Pour commencer un petit excursus autobiographique afin de préciser les circonstances qui ont donné à cet article son impulsion initiale.

Alors que j'achetais des crackers au gouda dans la succursale d'une célèbre enseigne (pas très captivant, j'en conviens), le caissier, dans un louable effort pour dissiper la grisaille du quotidien, s'adresse à moi en souriant et en pointant du doigt les lettres du mot GOUDA inscrites sur le paquet :

« Méfiez-vous, il suffit de changer une seule lettre et l'on obtient le mot GOUGA ! (lisez goujat) »

Face à mon air incrédule, il prend gentiment la peine de m'expliquer, gestes à l'appui, qu'il suffit de remplacer le D par un G pour obtenir le mot GOUGA (lisez goujat).

De peur de le froisser, je lui réponds à mon tour le plus diplomatiquement possible qu'il s'agit non pas d'un G mais d'un J et que, de toute façon, changer une lettre ne suffirait pas puisqu'il faudrait ajouter également un T à la fin du mot.

À ce stade de notre conversation, je m'apprête déjà à recevoir dans la figure ma boîte de crackers et/ou ma monnaie mais, ô miracle de la sociabilité, absolument pas vexé, il me croit sur parole et s'amuse de son erreur avec la plus entière bonne foi. Sur l'échelle des mérites et des démérites, l'absence de susceptibilité et de goujaterie (précisément) rachètent incontestablement le désastre orthographique. De plus, en y réfléchissant bien, le mot goujat, dont l'orthographe n'est en effet ni classique, ni évidente, ni intuitive, a donc probablement une origine non latine. Et c'est de cette interrogation que procède ce qui suit(1).

Le mot goujat apparaît au XVe siècle dans la langue française : il s'agit d'un emprunt à l'ancien provencal gojat (jeune homme) lui-même dérivé du mot d'origine hébraïque goya (servante chrétienne)(2).

Il désigne d'abord un valet d'armée, qui aide les soldats à s'équiper puis, plus tard, (à partir du XVIIe siècle) un apprenti maçon chargé de porter les matériaux des ouvriers. Et, comme le monde est méchant, de la bassesse de la condition et de l'extraction sociales, il eut tôt fait de conclure à la grossièreté des manières et des comportements. Ainsi, à partir du XVIIIe siècle, goujaterie signifie pêle-mêle saleté, malhonnêteté ou manque de sérieux au travail. C'est toutefois le sens plus général d'impolitesse ou de grossièreté qui l'emportera. Progressivement, le mot goujaterie désignera plus spécifiquement un comportement irrespectueux à l'égard des usages communément admis entre hommes et femmes. Et c'est dans cet emploi seulement, où ils peuvent être d'ailleurs rapprochés des termes mufle et muflerie, que goujat et goujaterie sont encore utilisés de nos jours(3).

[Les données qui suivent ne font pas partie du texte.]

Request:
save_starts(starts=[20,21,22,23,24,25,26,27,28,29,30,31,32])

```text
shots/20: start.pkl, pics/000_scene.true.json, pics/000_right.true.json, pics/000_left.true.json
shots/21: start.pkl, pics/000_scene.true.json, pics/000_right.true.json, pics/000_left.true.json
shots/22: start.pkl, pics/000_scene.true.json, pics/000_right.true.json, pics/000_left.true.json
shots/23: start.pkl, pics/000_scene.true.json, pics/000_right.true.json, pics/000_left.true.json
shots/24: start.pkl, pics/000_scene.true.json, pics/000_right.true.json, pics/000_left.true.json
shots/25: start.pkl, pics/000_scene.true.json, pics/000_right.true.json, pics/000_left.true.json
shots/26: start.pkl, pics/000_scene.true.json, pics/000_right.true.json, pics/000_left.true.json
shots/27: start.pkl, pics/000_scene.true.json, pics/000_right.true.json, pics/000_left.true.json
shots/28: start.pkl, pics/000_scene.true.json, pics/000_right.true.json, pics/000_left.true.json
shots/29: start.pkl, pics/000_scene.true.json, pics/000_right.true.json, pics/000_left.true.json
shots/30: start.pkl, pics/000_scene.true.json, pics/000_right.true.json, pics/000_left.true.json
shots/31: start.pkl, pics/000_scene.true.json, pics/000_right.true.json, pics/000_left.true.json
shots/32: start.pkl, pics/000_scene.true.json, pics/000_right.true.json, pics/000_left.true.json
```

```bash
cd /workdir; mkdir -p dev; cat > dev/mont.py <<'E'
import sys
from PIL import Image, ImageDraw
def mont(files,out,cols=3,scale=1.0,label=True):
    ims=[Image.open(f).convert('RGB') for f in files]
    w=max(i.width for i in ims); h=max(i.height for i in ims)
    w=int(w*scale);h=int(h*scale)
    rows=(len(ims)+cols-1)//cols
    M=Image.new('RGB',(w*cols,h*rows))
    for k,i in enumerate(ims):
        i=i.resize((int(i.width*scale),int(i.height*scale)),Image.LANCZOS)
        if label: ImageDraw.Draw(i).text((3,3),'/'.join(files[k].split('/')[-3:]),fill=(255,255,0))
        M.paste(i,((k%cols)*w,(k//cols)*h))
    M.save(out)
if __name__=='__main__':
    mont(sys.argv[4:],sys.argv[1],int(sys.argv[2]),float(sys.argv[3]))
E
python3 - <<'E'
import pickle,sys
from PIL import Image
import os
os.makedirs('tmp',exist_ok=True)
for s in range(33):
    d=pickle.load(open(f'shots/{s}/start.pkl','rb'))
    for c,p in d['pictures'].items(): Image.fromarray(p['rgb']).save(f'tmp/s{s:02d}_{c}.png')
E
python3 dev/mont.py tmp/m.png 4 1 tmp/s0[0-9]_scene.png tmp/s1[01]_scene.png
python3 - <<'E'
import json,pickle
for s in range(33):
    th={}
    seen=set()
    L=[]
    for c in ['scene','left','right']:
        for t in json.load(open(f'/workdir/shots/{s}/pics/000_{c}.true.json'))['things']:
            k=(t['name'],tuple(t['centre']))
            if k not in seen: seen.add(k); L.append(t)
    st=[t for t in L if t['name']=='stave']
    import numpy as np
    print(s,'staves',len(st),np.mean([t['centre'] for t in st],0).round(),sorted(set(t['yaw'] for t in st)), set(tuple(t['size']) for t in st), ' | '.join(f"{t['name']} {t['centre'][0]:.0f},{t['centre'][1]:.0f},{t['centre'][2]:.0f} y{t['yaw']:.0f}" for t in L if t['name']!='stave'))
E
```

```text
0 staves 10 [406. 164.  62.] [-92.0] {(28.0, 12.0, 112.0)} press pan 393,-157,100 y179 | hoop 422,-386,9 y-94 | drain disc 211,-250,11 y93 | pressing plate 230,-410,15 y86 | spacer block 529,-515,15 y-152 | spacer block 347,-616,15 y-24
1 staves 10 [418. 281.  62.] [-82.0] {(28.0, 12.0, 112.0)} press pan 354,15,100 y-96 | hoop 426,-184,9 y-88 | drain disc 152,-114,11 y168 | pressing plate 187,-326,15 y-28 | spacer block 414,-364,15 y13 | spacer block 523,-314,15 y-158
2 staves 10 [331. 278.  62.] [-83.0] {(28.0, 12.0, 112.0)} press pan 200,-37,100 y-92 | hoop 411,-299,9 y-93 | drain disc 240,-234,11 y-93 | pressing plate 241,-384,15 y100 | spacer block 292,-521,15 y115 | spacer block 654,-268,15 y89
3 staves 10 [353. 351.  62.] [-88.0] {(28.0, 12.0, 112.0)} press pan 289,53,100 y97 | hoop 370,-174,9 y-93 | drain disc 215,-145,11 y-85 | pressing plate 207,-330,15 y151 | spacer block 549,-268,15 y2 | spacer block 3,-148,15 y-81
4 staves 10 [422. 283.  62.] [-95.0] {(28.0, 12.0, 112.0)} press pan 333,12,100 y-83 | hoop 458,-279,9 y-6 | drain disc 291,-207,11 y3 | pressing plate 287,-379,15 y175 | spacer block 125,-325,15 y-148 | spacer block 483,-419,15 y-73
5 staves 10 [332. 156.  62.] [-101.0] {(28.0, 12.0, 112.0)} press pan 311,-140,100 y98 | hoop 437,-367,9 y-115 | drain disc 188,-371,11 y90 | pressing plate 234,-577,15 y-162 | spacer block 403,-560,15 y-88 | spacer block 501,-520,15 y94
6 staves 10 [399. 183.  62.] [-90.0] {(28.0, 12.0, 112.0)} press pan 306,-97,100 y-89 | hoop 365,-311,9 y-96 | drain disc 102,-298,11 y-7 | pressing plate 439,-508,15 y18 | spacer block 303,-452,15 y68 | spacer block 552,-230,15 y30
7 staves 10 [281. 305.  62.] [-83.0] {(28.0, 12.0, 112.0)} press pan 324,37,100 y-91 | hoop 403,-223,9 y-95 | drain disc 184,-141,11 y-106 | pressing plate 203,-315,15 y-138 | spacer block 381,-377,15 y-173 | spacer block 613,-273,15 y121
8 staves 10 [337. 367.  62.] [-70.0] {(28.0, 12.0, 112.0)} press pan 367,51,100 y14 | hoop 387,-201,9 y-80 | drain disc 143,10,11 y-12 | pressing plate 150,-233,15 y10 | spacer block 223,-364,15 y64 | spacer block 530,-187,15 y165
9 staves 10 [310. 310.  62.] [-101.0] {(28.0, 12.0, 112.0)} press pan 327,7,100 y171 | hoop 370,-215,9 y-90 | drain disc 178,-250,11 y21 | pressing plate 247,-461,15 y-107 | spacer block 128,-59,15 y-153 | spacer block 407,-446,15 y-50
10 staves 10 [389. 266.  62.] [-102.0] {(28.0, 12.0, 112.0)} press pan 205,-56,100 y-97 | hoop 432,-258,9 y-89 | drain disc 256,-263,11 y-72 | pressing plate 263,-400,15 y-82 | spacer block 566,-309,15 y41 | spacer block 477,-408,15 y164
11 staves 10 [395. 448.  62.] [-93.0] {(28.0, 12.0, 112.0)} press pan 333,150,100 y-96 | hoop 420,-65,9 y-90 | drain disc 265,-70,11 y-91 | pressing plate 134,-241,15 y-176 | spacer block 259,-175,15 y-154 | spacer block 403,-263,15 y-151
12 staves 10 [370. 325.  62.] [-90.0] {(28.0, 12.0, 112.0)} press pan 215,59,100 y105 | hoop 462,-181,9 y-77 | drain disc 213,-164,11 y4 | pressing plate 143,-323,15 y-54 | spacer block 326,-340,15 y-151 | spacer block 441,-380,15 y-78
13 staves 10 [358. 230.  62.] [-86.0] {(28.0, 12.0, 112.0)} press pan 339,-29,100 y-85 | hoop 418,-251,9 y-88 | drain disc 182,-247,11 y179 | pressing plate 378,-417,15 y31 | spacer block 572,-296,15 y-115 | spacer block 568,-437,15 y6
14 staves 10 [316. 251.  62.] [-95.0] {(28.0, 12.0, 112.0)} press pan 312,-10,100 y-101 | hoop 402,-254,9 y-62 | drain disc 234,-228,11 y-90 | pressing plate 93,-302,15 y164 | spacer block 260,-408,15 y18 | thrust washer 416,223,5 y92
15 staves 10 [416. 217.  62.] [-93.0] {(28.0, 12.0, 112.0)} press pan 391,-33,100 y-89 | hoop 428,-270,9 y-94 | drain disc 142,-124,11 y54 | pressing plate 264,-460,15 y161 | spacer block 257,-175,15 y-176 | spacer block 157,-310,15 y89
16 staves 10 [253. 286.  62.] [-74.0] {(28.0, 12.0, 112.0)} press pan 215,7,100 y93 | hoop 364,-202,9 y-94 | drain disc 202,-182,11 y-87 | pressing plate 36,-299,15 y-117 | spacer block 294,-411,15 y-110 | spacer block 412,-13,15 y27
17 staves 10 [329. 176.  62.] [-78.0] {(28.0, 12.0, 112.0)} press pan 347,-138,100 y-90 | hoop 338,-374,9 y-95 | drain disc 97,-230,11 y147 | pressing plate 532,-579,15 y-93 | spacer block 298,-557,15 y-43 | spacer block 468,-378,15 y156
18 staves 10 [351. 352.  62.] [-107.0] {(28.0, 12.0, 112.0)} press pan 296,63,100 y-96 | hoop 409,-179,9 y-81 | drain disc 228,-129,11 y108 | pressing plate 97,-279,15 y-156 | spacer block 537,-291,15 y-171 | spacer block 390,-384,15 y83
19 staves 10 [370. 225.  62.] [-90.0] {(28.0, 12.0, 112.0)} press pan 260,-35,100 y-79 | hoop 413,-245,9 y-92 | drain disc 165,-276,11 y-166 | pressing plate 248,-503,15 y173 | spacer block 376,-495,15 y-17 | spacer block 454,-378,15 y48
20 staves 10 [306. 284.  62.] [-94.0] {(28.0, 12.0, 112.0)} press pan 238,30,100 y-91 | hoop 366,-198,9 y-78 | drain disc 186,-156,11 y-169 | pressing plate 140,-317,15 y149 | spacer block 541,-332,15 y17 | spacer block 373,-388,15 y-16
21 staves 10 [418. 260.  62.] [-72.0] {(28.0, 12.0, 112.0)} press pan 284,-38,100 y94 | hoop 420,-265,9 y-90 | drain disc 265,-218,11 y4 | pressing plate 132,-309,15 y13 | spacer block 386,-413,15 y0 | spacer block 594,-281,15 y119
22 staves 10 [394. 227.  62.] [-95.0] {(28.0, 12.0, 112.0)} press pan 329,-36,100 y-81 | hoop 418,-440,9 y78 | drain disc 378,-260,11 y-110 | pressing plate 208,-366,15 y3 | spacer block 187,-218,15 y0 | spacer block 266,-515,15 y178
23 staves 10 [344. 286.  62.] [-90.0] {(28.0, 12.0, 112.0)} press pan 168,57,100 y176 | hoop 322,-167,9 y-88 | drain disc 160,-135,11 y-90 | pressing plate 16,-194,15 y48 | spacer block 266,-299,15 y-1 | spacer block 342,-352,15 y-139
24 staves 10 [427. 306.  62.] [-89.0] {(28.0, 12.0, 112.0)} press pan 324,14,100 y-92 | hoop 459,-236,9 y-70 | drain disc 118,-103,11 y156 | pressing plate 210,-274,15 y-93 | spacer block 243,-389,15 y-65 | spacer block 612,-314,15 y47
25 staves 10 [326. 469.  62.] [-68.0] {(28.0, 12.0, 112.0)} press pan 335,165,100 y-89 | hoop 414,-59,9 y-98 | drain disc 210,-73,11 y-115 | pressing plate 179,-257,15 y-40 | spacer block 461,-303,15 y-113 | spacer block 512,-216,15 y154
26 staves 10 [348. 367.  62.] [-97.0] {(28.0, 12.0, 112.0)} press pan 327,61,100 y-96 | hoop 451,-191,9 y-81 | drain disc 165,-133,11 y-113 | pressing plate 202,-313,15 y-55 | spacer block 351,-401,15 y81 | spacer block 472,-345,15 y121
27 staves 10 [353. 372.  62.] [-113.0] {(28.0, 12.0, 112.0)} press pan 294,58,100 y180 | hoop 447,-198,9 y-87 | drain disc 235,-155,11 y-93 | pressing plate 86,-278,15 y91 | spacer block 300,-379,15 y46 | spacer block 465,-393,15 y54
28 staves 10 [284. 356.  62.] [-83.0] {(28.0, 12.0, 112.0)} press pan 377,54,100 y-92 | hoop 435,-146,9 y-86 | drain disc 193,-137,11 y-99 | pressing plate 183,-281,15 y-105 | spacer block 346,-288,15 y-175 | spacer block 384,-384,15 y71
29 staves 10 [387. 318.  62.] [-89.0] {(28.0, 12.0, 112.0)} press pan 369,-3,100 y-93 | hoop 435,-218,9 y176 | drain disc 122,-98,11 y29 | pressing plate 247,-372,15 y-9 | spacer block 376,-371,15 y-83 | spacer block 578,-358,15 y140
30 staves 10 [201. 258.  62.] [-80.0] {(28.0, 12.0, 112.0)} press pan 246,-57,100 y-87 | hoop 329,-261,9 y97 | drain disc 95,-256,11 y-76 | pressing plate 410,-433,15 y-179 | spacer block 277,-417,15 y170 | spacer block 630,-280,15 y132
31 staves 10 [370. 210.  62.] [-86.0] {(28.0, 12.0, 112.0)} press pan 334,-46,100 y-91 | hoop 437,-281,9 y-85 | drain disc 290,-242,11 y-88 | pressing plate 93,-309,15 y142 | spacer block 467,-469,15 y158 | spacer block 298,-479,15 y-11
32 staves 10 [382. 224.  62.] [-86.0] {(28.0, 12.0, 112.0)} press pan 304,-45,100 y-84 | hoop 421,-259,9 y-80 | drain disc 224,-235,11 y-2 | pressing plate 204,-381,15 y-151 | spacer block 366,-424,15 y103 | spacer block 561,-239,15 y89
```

Ironie du sort donc puisque le goujat, que l'on stigmatise aujourd'hui pour ses manières offensantes à l'égard des femmes, était donc à l'origine une goya, c'est-à-dire une servante. C'est dire l'ampleur du malentendu !


  1. (1) Une entrée en matière excessivement délayée est un luxe qu'il faut parfois savoir s'octroyer sans l'ombre d'un remords
  2. (2) Goya est le féminin de goy, terme encore utilisé aujourd'hui par la communauté israélite pour désigner une personne qui n'est pas de confession juive, c'est-à-dire, en l'occurrence, chrétienne. En revanche, je n'ai pas trouvé la raison pour laquelle l'ancien provençal s'est servi du féminin goya pour qualifier des individus de sexe masculin.
  3. (3) À nuancer car on trouve encore parfois dans des textes relativement récents des emplois du mot goujaterie dans le sens plus général de grossièreté. C'est le cas par exemple dans la traduction française (1931) d'Alexandre Vialatte de ce passage d' Ecce Homo (1889) de Nietzsche « Dieu est une réponse grossière, une goujaterie à l'égard du penseur ». Mais le français de Vialatte est si parfait qu'il constitue peut-être déjà en lui-même un anachronisme.